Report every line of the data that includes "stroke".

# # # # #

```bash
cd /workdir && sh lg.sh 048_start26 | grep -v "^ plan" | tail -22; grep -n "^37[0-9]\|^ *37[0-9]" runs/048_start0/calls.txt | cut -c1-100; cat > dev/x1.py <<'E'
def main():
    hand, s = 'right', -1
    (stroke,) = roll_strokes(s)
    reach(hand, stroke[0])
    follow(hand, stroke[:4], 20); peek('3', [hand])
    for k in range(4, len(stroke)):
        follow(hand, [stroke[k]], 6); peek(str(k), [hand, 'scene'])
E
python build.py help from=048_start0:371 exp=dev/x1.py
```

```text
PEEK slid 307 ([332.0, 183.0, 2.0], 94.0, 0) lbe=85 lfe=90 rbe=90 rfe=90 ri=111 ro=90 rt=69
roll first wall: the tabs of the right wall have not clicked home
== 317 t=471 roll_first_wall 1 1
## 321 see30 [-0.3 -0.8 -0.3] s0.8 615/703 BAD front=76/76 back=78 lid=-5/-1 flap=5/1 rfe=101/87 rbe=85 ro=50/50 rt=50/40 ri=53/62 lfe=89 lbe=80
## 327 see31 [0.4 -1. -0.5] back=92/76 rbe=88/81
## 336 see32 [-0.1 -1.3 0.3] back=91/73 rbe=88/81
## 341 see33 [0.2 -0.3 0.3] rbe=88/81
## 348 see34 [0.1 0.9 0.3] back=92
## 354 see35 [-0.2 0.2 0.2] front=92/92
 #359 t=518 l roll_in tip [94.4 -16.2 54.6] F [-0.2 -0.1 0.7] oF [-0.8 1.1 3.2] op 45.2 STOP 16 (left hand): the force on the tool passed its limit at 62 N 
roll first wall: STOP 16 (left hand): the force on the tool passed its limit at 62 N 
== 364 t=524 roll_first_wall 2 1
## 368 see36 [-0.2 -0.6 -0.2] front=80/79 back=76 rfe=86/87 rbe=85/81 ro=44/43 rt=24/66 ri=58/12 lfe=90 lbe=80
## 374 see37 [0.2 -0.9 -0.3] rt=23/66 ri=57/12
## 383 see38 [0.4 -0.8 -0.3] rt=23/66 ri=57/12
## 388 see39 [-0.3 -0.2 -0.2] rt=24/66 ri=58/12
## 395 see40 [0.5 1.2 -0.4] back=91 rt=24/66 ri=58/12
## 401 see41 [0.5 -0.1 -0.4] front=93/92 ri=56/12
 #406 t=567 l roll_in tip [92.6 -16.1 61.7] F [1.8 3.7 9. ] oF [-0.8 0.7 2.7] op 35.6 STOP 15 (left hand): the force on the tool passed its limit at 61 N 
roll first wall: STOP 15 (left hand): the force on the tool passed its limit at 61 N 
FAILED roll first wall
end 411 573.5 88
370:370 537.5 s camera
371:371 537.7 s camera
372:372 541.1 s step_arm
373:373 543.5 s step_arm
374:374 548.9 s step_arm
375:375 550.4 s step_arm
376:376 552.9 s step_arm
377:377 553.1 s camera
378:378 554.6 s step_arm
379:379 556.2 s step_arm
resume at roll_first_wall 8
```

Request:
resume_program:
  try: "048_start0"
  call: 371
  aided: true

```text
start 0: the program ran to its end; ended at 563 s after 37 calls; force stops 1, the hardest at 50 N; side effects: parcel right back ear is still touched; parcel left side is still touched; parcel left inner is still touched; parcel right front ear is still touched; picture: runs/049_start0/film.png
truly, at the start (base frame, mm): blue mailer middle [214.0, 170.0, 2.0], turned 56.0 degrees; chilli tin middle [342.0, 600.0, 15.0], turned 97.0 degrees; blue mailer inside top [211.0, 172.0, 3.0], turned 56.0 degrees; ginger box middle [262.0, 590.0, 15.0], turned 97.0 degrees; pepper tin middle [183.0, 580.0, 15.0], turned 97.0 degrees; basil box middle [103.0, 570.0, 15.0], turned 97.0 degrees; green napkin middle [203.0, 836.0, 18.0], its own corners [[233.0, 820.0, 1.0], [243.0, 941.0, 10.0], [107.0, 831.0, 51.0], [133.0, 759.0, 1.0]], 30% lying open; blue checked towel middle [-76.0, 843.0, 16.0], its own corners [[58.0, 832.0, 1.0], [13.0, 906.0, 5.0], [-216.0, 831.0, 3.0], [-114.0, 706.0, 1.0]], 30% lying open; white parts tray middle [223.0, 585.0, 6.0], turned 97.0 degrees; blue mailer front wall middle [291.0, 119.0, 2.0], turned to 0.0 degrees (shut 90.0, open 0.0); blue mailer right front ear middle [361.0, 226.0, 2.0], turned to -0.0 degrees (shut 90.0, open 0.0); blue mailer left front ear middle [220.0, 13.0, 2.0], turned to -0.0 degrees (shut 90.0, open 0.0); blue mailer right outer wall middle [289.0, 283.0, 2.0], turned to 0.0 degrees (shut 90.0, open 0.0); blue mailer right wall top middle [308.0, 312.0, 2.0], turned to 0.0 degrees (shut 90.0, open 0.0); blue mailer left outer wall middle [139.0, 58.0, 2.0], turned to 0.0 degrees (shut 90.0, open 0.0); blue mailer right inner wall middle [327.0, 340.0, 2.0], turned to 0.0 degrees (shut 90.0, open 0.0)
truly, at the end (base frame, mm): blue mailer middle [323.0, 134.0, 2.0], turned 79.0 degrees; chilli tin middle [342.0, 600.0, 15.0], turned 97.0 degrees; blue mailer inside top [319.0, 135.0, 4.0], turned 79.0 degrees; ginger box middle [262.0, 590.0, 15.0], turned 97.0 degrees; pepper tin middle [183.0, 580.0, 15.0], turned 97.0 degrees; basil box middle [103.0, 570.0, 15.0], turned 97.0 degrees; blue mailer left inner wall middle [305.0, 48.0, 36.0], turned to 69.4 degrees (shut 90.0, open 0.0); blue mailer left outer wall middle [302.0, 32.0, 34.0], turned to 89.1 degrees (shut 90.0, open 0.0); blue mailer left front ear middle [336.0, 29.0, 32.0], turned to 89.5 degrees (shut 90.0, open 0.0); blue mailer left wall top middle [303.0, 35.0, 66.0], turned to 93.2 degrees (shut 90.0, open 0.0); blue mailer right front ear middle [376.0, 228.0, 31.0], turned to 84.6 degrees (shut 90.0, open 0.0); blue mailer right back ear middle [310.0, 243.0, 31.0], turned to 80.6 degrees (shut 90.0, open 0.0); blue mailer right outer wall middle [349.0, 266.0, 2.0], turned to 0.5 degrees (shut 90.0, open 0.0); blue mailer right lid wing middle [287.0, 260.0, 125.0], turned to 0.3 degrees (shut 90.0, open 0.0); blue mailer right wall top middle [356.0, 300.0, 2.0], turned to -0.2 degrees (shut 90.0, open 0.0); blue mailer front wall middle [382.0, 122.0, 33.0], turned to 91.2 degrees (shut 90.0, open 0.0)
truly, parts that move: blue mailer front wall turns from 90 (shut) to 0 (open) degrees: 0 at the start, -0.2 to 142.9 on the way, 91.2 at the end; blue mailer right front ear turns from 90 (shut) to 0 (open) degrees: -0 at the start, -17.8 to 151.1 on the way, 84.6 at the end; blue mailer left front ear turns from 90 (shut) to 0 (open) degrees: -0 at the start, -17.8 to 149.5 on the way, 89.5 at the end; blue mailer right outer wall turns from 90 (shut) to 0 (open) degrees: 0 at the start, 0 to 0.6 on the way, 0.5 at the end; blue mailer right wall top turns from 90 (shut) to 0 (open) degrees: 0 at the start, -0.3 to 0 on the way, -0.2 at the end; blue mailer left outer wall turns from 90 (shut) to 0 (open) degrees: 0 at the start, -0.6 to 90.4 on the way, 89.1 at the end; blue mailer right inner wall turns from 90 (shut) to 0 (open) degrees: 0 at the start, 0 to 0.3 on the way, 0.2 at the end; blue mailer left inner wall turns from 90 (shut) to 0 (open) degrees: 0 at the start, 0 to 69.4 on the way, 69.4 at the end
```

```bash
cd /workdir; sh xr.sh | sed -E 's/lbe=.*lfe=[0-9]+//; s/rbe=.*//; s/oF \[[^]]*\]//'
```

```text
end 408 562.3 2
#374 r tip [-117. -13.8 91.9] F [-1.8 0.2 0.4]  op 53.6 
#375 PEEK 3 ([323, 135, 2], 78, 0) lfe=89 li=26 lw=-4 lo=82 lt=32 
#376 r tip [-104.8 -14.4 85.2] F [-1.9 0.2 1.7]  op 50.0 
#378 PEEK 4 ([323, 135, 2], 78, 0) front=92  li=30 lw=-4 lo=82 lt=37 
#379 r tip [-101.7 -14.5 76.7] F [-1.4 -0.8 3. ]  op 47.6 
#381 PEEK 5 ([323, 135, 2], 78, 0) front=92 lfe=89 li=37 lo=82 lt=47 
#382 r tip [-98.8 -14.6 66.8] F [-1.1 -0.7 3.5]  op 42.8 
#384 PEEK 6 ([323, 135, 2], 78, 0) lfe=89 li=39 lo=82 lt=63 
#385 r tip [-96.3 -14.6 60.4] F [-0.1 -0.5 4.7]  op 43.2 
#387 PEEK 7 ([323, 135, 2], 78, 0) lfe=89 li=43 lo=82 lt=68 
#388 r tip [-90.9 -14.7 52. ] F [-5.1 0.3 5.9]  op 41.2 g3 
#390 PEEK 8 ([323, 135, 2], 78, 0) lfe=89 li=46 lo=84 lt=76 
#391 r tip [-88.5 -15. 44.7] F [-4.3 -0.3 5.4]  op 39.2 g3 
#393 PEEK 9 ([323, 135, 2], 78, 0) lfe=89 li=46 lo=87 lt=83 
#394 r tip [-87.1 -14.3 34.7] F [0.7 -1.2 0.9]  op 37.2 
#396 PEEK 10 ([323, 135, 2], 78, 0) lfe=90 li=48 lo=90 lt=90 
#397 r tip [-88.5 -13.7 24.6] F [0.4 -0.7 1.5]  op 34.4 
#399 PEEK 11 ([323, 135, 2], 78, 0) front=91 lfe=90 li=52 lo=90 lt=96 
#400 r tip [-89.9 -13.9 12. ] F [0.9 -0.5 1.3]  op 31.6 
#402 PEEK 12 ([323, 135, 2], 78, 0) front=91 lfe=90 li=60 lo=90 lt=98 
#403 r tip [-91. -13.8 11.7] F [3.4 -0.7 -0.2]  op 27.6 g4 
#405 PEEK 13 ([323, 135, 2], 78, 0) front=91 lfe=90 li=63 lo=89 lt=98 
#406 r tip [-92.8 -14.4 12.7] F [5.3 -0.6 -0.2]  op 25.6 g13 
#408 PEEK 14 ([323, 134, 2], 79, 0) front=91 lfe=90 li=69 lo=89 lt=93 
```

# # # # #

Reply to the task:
    (stroke,) = roll_strokes(s)
    reach(hand, stroke[0])
    follow(hand, stroke[:4], 20); peek('3', [hand])
    for k in range(4, len(stroke)):
        follow(hand, [stroke[k]], 6); peek(str(k), [hand, 'scene'])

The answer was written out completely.